Icons of St. Patrick’s Day

Happy St. Paddy’s Day, everyone. Before you invoke a combination of Irish tradition and Daft Punk (staying up all night to get lucky), enjoy our chronicle of the five most iconic St. Patrick’s Day cultural memes.


St. Patrick the Man. March 17th is the anniversary of the death of St. Patrick, a Catholic missionary who lived in the 5th century. After being born into a Romano-British family, he was kidnapped by the Irish. Eventually, he escaped back to Britain and became a priest. Sometime around 430 AD he returned to Gaelic Ireland to spread Christianity to the pagan inhabitants of the Emerald Isle. St. Patrick’s Day is celebrated in honor of evangelization and Christianization.


The Shamrock Shake. As legend has it, St. Patrick used the shamrock to illustrate the Holy Trinity. In the twentieth century, the March 17th holiday became increasingly secular and the shamrock morphed into a symbol of luck. Then, in 1970, magic happened when McDonald’s first introduced what has since become a cultural phenomenon. The green mint shake didn’t bear its alliterative name for a few years, and the culturally offensive cartoon character Uncle O’Grimacey was once used to market the product. Mistakes overcome, McDonald’s has now sold over 60 million Shamrock Shakes.
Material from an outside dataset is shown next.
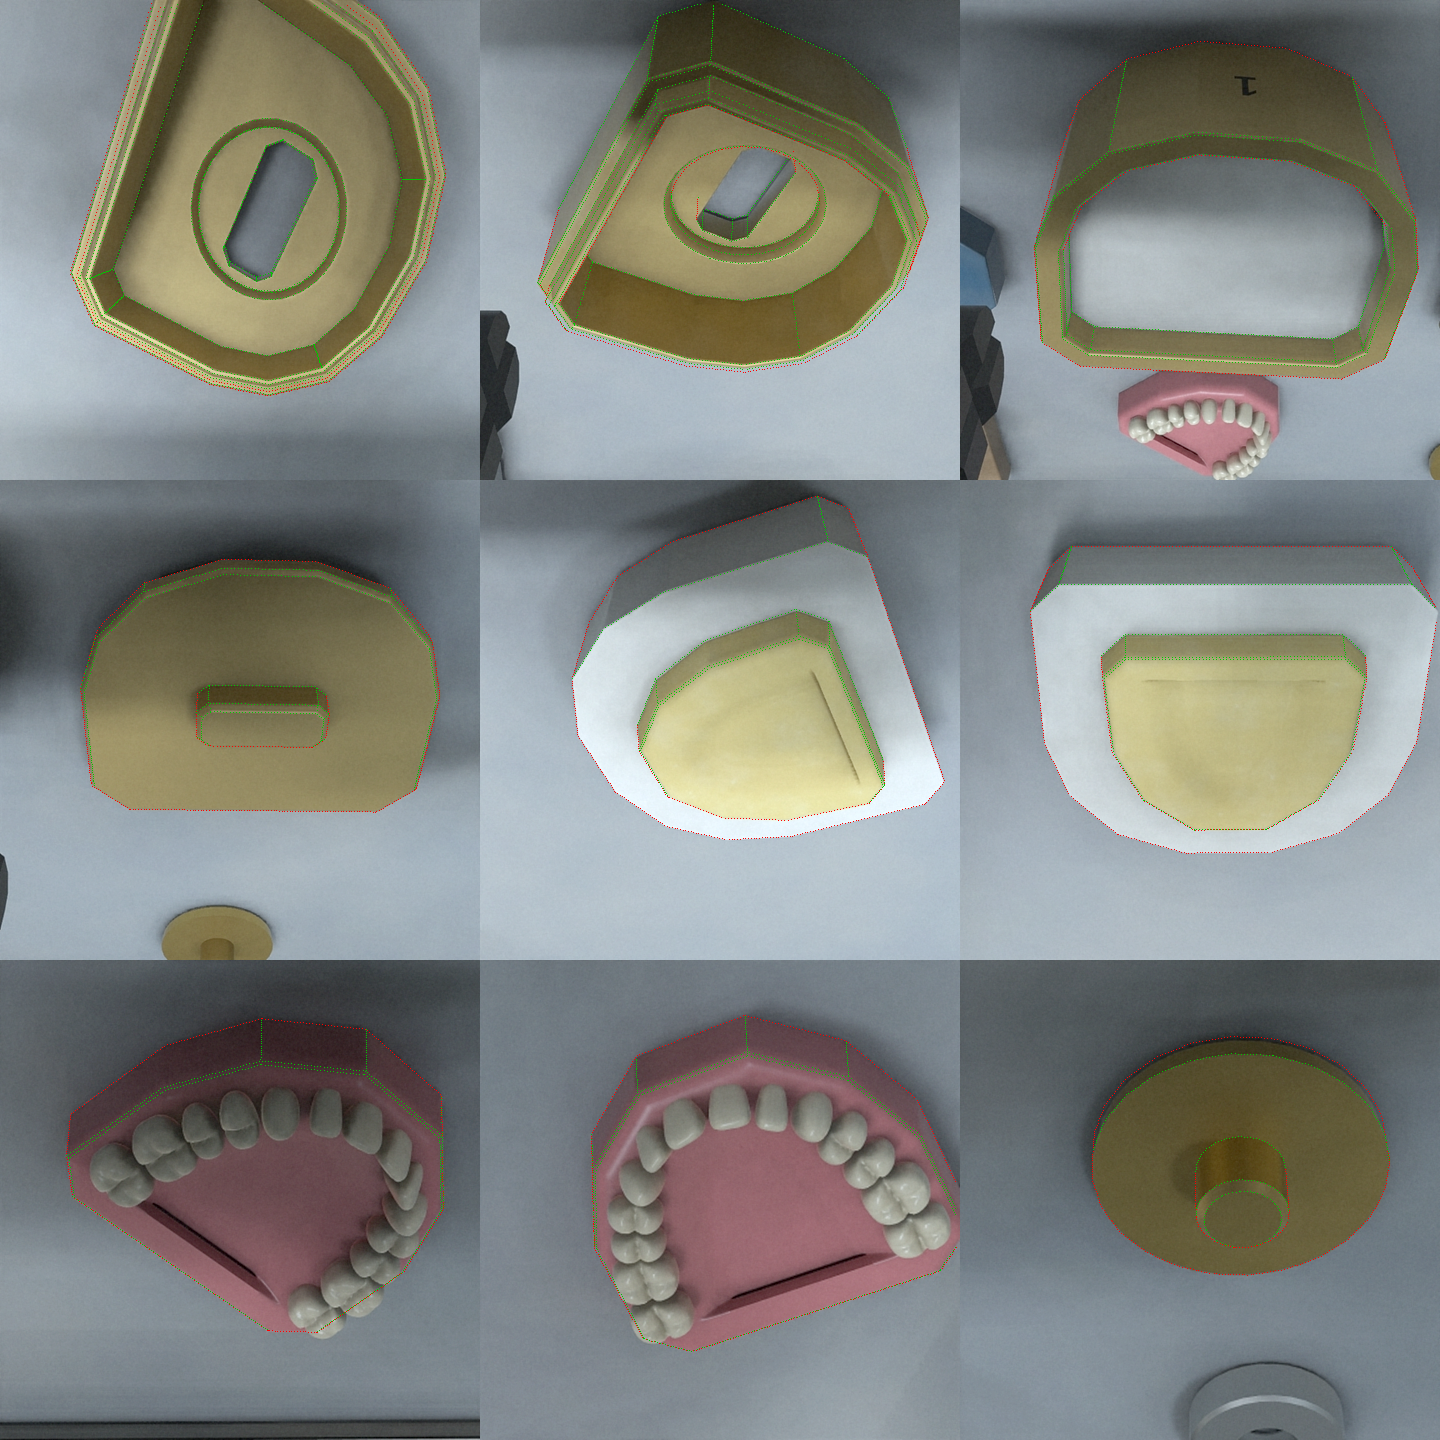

Dyeing the River Green. The Chicago Journeymen Plumbers Union Local 130 (what, you didn’t know that was a thing?) has dyed the Chicago River green every year since 1962. The original compound has since been changed to a more environmentally friendly dye. Depending on weather conditions, the color lasts six to 12 hours.


Corned Beef and Cabbage. Corned beef, as it turns out, isn’t really Irish at all. On the Emerald Isle, boiled bacon was the protein of choice. Pork, which was ubiquitous in Ireland but ridiculously expensive in nineteenth century America, was foregone in favor of corned beef. The alternative, first encountered by Irish immigrants at Jewish delis in New York City, became a staple dish in Irish-American households and has since become a national favorite on St. Paddy’s Day. According to Mashable, corned beef is a very popular search entry this time of year.


Lucky Charms. After being challenged by management to essentially re-purpose Cheerios, the creative geniuses at General Mills succeeded in creating Lucky Charms in 1962. The cereal, which consists of 25% marshmallows, was the first to intentionally include candy. Since its introduction, marshmallow shapes and box design have periodically changed, but the general recipe has remained basically the same (with the addition of frosting on the bland oat cereal pieces, of course).